My Todo Application is minimal in that it only captures items to be done and doesn’t currently allow you to mark an item as done. This is enough to illustrate the points I wanted to make in code and to use the Maria framework in a ‘real’ way.  The code for the Todo application is available in here (link) and what follows is a walk through of the code from the entry point through each class as it participates in the MVC pattern to enable the collection of Todos. It is hoped that following the code from the entry point down with a description of each line is the most appropriate way of describing what is going on and how the parts of the application come to interact with each other.

Running The Application

To run the Todo Application you need to make the todo-maria.js file by issuing the “make” command in the root folder. This results in a todo-maria.js file being created in a ‘build’ sub-folder. When this is done you can open the index.html file with your browser and you should see the Todo Application. Should you run into problems please check the README file in the distribution.

src/js/initializer.js

This file is packaged into the todo-maria.js file by the ‘Makefile’ where the initializer code is run as the full todo-maria.js is interpreted. The code in this initializer
creates the root triad of AppModel, AppView and AppController with their dependencies when the browser window has loaded. Since the AppView requires an existing HTML document there is no need to create the view before the document is ready. The initializer fragment of code uses the Maria event listener API to register our function to be called when the window loads. The initializer tests if the global ‘window’ object is defined before continuing because in my test scenarios the ‘window’ object is not present. There is probably a nicer approach than this but I have not looked into it.

src/js/AppView.js

The AppView is the main view of the application but it doesn’t attach itself to any HTML element, instead it binds other views to HTML elements using the DocumentToViewBinder class. The AppView requests the DocumentToViewBinder to bind the HTML elements ‘entry’ and ‘list’ to the associated View and Controllers, with each sharing the same AppModel.

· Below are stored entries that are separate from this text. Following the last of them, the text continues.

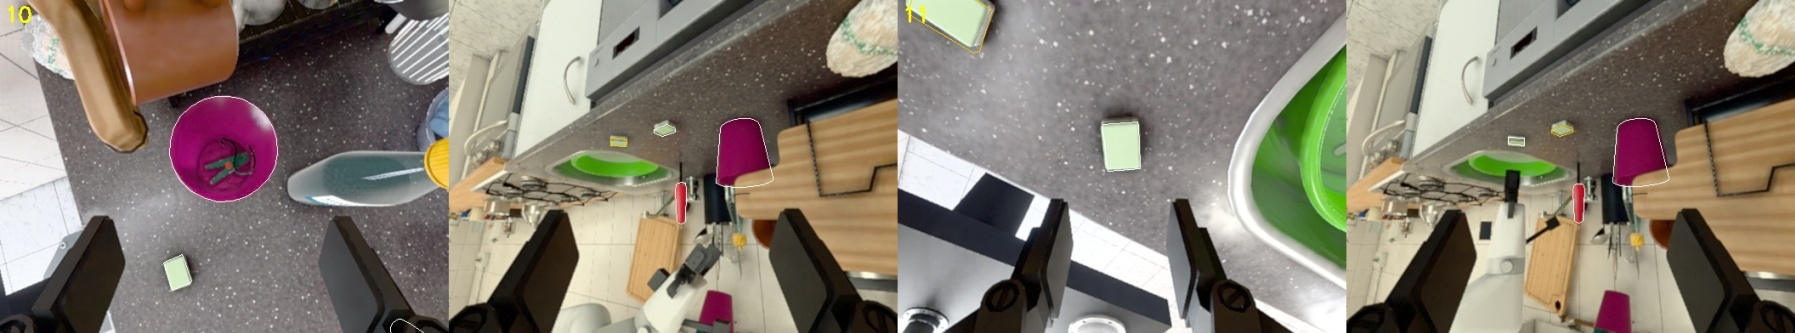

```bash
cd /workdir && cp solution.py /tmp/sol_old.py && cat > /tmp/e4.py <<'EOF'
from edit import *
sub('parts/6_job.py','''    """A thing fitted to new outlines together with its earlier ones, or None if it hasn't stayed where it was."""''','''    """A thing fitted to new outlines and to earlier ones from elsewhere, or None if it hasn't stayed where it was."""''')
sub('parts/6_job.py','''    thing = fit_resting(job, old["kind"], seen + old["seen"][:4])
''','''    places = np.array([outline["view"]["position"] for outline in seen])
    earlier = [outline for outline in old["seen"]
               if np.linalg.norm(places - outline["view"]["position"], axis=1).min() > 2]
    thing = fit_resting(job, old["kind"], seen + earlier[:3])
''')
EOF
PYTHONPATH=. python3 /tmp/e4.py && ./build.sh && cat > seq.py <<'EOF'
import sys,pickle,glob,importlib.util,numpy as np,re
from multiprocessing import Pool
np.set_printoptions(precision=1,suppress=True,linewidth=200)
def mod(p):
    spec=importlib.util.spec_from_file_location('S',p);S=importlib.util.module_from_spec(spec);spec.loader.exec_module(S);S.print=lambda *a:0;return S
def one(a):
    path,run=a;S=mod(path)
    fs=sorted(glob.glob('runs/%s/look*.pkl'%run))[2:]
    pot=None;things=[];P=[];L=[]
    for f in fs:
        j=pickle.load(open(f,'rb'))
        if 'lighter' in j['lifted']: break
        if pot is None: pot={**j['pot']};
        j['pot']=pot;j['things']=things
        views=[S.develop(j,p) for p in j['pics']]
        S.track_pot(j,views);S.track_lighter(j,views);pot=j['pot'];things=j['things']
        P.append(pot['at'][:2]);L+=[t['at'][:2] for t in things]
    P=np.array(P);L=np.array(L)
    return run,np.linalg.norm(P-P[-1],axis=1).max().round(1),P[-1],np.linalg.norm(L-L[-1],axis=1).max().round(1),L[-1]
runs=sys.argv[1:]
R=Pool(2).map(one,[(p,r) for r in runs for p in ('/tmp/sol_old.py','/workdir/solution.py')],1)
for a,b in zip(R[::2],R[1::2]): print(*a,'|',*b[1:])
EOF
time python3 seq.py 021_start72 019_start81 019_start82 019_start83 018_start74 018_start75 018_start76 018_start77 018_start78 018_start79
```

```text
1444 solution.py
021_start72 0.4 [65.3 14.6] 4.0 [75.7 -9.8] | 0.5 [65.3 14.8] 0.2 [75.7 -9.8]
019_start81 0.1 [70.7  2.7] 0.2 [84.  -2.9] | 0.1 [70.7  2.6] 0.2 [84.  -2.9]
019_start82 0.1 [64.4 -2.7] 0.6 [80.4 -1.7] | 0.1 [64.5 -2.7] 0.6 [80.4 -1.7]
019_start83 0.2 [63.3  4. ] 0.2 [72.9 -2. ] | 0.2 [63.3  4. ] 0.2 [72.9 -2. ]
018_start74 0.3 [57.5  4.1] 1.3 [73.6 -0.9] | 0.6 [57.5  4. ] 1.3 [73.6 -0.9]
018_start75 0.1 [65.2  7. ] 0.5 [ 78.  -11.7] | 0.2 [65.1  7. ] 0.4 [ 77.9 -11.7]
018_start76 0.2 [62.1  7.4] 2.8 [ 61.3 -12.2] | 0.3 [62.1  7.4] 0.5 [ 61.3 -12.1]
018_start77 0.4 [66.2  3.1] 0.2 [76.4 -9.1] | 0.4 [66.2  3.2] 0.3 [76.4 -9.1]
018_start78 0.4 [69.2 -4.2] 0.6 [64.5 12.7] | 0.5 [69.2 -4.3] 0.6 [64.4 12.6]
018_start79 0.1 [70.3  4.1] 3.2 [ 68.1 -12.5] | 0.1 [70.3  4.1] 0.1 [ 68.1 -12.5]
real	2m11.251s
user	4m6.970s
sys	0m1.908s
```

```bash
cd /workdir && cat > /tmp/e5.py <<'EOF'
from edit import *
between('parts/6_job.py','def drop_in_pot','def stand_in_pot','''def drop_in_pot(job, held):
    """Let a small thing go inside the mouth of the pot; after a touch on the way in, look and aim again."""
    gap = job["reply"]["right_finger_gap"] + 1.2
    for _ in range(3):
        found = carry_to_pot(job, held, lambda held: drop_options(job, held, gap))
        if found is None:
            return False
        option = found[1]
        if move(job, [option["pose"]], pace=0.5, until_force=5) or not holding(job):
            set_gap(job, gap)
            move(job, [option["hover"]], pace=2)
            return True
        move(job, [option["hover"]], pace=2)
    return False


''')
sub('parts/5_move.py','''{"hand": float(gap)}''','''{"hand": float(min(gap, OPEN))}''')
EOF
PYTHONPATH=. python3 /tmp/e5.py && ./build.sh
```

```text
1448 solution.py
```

You can think of the AppView as an Abstract View. You should note that the AppView is an observer of the AppModel and when the AppModel is changed the update() method is called on the AppView. This update() method doesn’t perform any action as the sub-views themselves perform these actions as they are also observers of the AppModel.

src/js/AppModel.js

The AppModel class represents the data model for the whole application and is composed of a set to contain the Todo’s. The ‘Set’ class is provided by Maria and it has some neat Collection methods making working with a collection more natural than when working with an array. When additional data is required for the application it would be added to the AppModel. When a Controller needs to manipulate data it calls a method on the AppModel to ask it to do the work. At the time of writing this the AppModel exposes the Todo set with a method and this is wrong, wrong, wrong. The AppModel should instead allow a function to be applied to each element of the Todo Set, keeping the implementation private and using the Tell Don’t Ask principle. I’ll be changing this as a priority.

src/js/AppController.js

The AppController coordinates requests from the View to update the model. Looking at the code right now you can see that the AppController does nothing more than subclass the Maria Controller and remember the associated Model. Not all the controllers in the Todo Application are this trivial but resist the urge to remove the ones that are. Controllers that do nothing provide two things, a place to add functionality when needed and a clear indication that the associated View doesn’t make requests to modify the associated model. A Controller is the ideal place to expose the behaviour needed to update the model, typically taking the notification from the View and then packaging that up in a new object before calling a method on the model. This flow is shown in the InputController which I’ll detail below.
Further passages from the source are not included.